Il a étudié la biologie à une époque où enseignants et étudiants risquaient leur vie lors de presque toutes les sorties scolaires. « Il n'était pas inhabituel que nous devions négocier avec les guérilleros ou les paramilitaires. C'était la réalité dans les années 90 », dit-il. Un jour, alors qu'il travaillait avec sa petite amie comme garde-parc bénévole pour construire un sentier autour de la lagune de Chisacá, à Sumapaz, un agriculteur muni d'une ruana et d'un fusil les a forcés à se rendre chez un chef des FARC.

Ils arrivèrent devant un magasin rempli de guérilleros qui fumaient et buvaient. « Le fermier m'a conduit vers l'arrière. Imaginez la scène : derrière un bureau il y a un grand guérillero ; À mon approche, il s'accroupit, sort deux pistolets dorés de ses bottes et les pose sur la table. Je savais que c'était Romaña, le commandant du 53e Front, qui opérait dans la zone », dit-il. Il a réussi à le convaincre de les laisser se reposer cette nuit-là dans la tente et, à 2 heures du matin, lui, sa petite amie et un autre couple se sont enfuis à travers le terrain vague que Díazgranados connaissait par cœur.

En raison du danger auquel les biologistes et les botanistes ont été confrontés en Colombie, il est convaincu qu'ils sont des héros avec un objectif clair : contribuer au bien-être de la société et de la vie sur la planète.

« La connaissance des plantes est la porte d’entrée pour améliorer la qualité de vie de l’humanité.
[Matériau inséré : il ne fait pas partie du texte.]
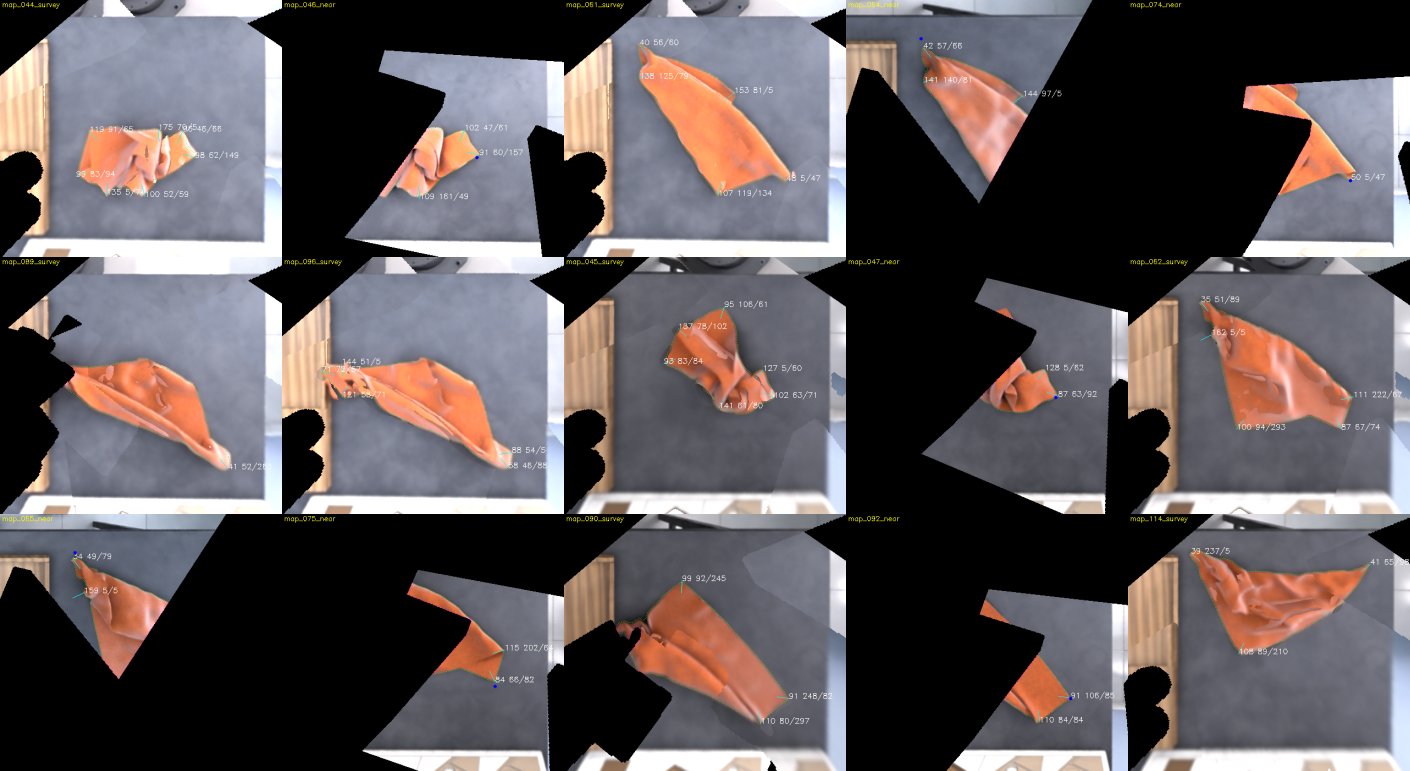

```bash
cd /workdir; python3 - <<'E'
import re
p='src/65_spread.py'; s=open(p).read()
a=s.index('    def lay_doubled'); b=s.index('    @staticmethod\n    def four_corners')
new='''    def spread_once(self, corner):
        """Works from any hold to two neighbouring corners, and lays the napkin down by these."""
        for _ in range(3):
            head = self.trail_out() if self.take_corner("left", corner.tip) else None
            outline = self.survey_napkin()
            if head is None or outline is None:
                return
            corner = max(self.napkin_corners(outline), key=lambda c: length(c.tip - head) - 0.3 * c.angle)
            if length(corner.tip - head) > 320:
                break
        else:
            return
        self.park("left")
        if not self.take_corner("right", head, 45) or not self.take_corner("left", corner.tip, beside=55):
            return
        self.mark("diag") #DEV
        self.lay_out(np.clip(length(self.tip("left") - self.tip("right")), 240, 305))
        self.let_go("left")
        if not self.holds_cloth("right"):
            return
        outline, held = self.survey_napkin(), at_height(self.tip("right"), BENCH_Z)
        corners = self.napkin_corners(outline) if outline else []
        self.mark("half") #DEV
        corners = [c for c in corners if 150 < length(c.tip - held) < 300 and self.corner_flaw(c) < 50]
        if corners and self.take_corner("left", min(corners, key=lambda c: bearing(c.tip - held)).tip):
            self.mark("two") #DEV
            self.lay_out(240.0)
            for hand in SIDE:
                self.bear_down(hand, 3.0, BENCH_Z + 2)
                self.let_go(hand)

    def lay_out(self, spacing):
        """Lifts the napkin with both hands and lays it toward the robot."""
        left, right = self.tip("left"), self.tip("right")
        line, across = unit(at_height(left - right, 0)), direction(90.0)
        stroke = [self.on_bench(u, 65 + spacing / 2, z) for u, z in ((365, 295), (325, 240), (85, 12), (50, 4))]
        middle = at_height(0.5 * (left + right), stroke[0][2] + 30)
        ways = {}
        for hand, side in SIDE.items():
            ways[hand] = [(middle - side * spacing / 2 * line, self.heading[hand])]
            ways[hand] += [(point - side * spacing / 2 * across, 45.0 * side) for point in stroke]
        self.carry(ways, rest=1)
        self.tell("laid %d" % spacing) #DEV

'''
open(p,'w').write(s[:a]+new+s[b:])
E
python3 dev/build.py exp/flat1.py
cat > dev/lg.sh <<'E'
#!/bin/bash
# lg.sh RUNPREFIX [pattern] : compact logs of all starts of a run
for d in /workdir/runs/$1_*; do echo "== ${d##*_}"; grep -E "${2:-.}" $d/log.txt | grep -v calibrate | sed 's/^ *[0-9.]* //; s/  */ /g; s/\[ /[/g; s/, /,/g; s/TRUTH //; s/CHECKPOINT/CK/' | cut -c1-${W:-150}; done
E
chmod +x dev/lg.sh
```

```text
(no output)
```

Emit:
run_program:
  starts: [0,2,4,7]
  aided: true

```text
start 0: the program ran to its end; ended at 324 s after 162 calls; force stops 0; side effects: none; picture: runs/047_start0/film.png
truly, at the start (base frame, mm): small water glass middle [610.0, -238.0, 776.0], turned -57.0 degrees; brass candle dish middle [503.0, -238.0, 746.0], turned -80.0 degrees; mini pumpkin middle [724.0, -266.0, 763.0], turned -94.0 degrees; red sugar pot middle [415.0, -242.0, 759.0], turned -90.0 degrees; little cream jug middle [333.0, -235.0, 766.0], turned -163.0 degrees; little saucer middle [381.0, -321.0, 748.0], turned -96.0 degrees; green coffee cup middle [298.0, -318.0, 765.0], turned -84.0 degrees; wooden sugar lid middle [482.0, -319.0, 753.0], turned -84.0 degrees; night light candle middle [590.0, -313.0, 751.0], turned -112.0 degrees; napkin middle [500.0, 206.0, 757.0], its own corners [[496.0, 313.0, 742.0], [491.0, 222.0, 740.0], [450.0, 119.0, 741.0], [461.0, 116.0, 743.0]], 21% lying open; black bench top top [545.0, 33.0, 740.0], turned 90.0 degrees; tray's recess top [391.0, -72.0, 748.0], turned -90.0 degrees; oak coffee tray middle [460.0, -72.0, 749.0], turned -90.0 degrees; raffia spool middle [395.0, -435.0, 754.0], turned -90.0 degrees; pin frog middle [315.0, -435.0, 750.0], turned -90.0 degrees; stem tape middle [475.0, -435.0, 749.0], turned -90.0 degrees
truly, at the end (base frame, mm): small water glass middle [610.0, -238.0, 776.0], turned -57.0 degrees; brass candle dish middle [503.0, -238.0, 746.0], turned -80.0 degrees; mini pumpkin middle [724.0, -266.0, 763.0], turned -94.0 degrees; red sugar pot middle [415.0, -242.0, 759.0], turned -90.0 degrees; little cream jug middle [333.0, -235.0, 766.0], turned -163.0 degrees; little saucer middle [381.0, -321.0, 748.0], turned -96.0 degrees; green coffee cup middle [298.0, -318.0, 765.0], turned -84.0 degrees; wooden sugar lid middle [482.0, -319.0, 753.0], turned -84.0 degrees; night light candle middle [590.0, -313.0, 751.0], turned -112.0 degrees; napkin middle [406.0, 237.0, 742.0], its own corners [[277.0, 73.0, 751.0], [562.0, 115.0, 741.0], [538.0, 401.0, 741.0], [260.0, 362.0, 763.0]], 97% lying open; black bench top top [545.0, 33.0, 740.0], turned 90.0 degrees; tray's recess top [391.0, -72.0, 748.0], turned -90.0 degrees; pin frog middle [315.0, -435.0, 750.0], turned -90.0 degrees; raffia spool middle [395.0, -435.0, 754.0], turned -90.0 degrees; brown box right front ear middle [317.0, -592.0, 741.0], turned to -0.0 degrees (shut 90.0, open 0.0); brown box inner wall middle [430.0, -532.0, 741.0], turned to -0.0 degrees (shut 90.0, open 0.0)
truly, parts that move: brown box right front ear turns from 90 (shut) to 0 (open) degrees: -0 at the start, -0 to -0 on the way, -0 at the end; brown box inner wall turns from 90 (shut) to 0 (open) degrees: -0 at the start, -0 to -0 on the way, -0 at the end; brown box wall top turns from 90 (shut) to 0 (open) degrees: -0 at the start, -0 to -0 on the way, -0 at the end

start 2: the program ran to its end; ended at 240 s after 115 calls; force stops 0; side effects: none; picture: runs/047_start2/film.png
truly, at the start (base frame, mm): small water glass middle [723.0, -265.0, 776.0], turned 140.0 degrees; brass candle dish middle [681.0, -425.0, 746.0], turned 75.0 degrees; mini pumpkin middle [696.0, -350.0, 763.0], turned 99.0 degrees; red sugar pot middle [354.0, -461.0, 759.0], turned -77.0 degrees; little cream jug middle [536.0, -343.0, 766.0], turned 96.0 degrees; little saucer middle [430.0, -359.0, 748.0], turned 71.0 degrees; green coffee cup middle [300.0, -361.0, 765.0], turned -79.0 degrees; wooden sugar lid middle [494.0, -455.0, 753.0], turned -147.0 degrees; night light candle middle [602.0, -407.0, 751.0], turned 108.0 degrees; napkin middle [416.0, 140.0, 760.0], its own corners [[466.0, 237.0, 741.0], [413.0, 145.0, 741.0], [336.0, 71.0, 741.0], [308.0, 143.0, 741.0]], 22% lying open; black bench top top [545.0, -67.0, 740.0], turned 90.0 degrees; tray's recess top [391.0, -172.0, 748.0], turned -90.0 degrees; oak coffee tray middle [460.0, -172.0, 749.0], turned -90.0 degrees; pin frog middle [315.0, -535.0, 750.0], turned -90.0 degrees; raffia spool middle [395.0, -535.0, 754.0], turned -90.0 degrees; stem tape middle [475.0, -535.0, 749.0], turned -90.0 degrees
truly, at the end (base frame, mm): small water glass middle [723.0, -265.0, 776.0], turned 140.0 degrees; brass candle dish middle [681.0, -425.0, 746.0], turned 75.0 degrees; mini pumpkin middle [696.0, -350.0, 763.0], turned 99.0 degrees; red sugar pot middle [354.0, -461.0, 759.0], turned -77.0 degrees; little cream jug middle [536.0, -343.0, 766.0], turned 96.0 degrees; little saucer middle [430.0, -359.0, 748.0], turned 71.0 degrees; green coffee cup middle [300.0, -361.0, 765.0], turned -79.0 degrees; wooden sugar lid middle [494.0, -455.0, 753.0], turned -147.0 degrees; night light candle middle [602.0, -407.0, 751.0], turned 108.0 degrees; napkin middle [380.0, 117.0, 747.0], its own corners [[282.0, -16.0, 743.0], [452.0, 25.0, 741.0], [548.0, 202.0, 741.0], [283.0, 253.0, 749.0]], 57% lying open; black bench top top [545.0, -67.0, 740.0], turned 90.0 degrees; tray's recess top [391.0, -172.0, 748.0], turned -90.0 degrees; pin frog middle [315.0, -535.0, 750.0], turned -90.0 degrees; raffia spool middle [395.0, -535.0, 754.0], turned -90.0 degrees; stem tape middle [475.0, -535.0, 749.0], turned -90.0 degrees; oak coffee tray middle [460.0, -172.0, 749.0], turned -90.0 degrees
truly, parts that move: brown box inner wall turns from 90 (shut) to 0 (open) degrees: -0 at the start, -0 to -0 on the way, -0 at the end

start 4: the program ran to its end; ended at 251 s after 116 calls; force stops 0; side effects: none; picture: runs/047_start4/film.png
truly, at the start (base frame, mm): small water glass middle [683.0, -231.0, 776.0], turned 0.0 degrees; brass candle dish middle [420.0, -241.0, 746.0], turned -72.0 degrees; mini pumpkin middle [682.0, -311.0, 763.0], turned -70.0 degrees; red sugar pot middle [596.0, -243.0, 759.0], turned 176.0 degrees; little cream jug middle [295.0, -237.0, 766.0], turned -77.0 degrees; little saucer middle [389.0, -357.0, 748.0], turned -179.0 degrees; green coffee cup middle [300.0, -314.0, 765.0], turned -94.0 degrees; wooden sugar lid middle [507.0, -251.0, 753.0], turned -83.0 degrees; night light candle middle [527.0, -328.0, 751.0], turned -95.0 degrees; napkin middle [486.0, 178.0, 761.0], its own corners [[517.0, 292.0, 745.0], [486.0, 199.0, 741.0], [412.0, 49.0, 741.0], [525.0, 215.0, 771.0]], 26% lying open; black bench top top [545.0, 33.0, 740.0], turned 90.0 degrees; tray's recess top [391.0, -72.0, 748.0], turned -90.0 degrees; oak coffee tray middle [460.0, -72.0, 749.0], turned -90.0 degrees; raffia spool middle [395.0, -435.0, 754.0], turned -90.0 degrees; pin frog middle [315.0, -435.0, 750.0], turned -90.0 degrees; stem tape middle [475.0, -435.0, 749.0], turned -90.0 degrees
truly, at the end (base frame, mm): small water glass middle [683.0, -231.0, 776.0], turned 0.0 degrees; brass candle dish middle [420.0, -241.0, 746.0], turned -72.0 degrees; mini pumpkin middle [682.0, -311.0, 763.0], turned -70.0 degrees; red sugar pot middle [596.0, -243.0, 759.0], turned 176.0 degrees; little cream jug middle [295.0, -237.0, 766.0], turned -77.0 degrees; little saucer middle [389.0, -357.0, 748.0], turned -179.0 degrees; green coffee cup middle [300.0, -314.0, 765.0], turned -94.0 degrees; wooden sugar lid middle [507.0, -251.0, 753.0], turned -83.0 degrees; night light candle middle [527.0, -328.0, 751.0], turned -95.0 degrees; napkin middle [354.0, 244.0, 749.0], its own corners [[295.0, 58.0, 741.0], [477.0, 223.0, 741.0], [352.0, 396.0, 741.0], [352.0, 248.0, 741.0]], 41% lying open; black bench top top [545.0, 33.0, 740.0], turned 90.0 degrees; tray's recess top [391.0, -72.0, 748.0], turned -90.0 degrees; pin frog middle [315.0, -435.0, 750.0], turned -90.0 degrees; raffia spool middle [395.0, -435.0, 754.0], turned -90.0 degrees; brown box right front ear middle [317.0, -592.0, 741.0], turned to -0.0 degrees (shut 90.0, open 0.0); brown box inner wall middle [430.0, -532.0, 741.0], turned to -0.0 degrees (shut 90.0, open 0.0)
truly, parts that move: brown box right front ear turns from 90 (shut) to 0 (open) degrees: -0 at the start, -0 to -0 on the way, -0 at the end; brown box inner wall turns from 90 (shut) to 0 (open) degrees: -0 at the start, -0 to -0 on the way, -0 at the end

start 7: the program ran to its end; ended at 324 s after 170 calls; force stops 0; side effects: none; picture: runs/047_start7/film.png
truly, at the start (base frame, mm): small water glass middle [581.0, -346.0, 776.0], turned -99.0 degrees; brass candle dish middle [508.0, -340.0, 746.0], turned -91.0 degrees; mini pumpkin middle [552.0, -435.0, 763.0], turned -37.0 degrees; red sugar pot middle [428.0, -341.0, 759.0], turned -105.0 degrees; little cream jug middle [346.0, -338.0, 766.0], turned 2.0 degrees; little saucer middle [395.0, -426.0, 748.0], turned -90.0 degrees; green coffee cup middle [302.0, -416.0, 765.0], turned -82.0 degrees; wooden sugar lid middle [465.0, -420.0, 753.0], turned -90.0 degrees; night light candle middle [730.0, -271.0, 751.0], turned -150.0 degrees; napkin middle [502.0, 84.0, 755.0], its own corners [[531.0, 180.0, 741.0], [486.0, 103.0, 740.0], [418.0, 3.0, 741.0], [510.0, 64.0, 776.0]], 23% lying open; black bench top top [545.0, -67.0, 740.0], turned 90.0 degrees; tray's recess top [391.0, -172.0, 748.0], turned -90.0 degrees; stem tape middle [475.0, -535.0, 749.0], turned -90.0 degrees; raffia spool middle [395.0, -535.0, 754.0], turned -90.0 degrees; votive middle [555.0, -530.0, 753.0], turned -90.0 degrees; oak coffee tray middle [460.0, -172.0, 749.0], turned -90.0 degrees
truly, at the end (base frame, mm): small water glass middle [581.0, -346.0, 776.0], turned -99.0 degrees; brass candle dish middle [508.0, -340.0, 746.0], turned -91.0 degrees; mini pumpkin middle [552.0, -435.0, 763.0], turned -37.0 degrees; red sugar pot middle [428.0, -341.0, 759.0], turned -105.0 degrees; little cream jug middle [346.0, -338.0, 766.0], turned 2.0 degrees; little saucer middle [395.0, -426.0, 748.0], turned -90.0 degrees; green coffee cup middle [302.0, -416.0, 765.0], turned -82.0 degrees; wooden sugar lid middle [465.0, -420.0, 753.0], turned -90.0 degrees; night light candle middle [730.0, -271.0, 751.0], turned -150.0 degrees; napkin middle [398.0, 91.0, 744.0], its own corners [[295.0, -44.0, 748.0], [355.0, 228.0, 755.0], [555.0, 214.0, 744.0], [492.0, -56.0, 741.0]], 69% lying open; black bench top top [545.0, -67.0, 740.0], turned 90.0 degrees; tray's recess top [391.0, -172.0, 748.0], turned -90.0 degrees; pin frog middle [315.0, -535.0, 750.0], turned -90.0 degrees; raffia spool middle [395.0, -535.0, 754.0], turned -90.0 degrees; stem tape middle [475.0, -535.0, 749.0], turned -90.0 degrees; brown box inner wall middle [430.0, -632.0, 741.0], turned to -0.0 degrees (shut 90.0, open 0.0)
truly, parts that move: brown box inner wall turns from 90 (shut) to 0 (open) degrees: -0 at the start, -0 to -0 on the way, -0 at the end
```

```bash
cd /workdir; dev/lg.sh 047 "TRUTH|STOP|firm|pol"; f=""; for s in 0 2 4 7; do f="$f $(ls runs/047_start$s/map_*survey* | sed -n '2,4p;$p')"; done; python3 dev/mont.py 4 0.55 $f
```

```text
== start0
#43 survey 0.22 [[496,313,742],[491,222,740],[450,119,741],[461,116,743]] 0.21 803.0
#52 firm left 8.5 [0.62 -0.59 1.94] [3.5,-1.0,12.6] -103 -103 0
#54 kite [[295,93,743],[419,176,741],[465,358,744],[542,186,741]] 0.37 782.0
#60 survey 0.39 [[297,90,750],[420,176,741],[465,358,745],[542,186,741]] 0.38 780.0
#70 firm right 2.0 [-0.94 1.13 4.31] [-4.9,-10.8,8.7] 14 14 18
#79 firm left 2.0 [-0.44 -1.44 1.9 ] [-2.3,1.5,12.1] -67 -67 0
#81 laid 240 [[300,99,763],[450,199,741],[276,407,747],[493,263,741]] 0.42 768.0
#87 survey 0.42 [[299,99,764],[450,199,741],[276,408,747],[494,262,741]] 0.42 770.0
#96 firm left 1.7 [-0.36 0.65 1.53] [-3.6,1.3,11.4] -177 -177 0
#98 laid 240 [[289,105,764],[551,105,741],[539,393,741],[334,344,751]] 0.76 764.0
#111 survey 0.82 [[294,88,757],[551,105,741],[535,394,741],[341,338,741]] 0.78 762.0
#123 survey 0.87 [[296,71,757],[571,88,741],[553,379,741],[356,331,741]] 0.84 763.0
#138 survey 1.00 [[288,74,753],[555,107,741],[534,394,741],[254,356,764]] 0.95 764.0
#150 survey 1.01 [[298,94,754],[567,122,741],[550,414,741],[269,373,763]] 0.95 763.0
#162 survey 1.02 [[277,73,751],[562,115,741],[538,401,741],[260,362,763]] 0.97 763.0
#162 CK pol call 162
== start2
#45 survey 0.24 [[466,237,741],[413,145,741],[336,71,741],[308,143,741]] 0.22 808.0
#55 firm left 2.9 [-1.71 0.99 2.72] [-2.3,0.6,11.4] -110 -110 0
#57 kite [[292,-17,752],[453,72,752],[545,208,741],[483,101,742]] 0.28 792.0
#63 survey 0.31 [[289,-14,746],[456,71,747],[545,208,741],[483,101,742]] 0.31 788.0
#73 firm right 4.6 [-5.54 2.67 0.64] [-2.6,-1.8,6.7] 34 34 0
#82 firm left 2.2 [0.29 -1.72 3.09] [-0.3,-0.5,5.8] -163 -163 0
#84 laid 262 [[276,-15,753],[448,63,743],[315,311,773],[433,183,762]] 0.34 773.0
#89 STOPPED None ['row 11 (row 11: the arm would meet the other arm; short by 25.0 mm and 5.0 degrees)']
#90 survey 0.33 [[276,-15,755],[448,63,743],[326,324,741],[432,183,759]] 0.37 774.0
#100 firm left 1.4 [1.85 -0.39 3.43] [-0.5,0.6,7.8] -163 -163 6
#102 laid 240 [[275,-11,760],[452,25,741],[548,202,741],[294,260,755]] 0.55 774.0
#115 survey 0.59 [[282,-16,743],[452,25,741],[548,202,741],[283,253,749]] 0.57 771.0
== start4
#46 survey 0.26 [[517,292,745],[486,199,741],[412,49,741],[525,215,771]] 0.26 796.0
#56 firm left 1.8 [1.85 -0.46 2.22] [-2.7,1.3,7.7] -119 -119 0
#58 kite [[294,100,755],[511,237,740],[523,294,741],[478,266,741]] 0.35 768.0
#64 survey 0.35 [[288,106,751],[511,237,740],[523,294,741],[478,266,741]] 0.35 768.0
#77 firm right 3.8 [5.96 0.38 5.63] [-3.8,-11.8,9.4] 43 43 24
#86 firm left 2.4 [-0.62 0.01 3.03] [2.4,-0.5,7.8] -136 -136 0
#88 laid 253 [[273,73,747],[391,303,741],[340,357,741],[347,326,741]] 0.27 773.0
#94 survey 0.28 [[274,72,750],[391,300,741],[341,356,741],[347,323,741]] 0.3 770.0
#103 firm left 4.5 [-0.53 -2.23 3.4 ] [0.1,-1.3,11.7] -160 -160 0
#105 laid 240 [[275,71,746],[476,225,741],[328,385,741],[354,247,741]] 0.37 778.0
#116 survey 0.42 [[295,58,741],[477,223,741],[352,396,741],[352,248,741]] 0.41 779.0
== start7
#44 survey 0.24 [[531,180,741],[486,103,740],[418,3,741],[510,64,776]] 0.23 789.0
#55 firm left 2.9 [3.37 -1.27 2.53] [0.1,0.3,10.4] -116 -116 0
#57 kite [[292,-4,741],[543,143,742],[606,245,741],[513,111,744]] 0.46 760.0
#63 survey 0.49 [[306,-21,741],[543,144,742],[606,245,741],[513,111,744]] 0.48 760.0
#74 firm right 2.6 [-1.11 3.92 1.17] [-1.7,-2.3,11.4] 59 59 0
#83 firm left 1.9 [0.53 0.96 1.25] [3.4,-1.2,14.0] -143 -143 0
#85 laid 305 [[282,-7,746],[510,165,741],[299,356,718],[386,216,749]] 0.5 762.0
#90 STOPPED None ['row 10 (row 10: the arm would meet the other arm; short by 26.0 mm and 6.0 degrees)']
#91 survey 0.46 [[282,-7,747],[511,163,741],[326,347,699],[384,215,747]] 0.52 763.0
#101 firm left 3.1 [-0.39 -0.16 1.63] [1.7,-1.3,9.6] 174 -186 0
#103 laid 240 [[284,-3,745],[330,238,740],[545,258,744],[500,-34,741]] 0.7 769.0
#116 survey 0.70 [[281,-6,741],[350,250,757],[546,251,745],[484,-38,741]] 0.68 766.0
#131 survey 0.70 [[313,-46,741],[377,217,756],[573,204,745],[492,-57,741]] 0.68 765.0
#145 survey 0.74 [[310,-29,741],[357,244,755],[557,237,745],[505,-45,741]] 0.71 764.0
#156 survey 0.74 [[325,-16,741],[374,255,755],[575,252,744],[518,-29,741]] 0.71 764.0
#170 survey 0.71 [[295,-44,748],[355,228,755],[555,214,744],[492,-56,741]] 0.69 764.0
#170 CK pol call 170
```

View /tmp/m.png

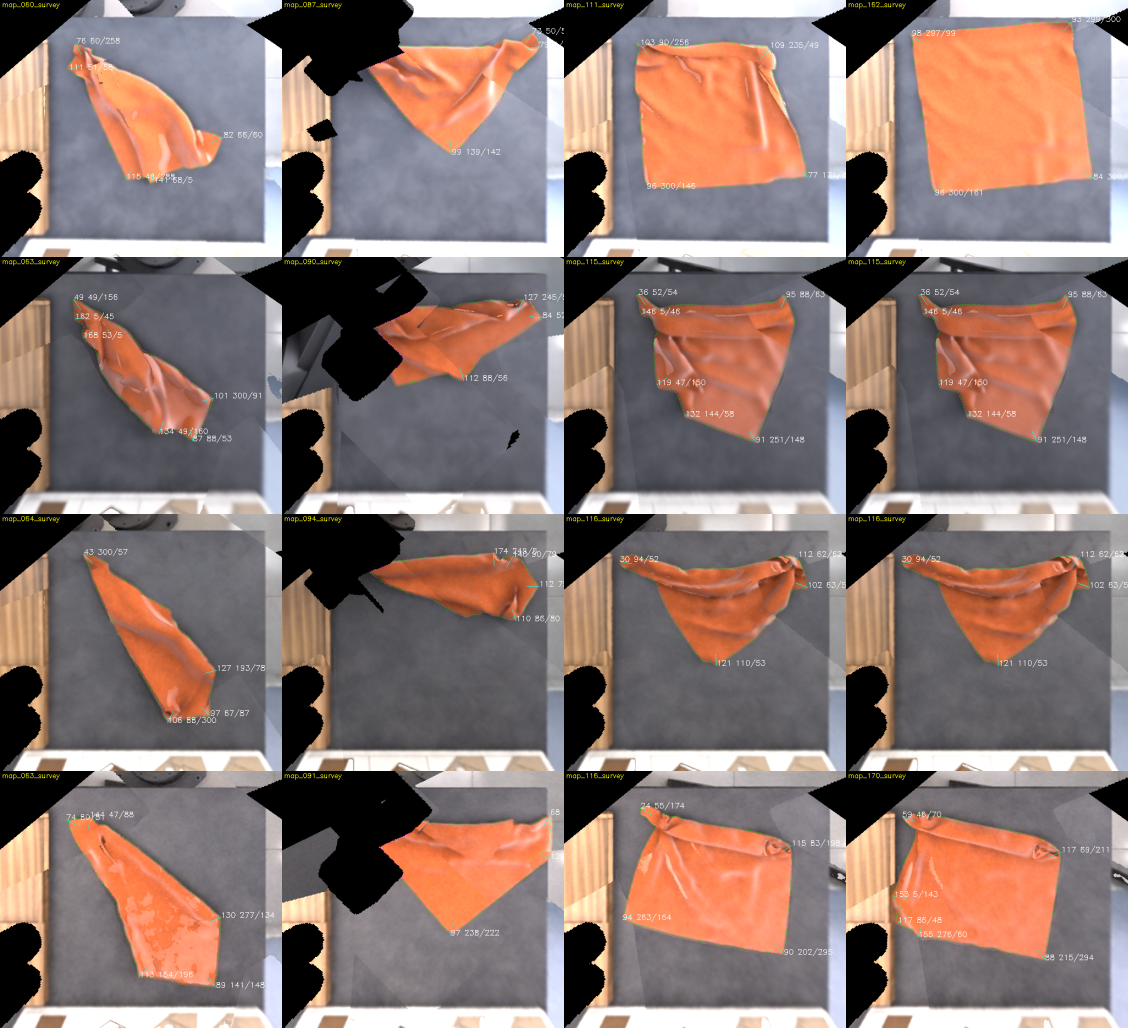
Ils nous fournissent des médicaments, de la nourriture, des boissons, des matériaux de construction et des vêtements, et nous aident à créer des barrières de protection contre les phénomènes naturels. Les avantages sont énormes et il faut bien déterminer quelles plantes les procurent. C'est là l'importance d'un botaniste », dit-il.

Cette idée l’a amené à diriger des recherches conjointes entre l’Institut Humboldt et Kew sur les plantes et champignons utiles en Colombie, qui fourniront en 2022 des informations sur 15 000 espèces. «Je voulais réveiller la société sur l'importance de ces ressources pour le développement du pays», explique-t-il. Pour lui, c'est une contradiction qu'un département aussi riche en biodiversité que le Chocó ait autant de problèmes socio-économiques. « La Colombie devrait devenir une puissance mondiale en matière de bioéconomie. »

Díazgranados est un élément clé dans la construction de cet avenir.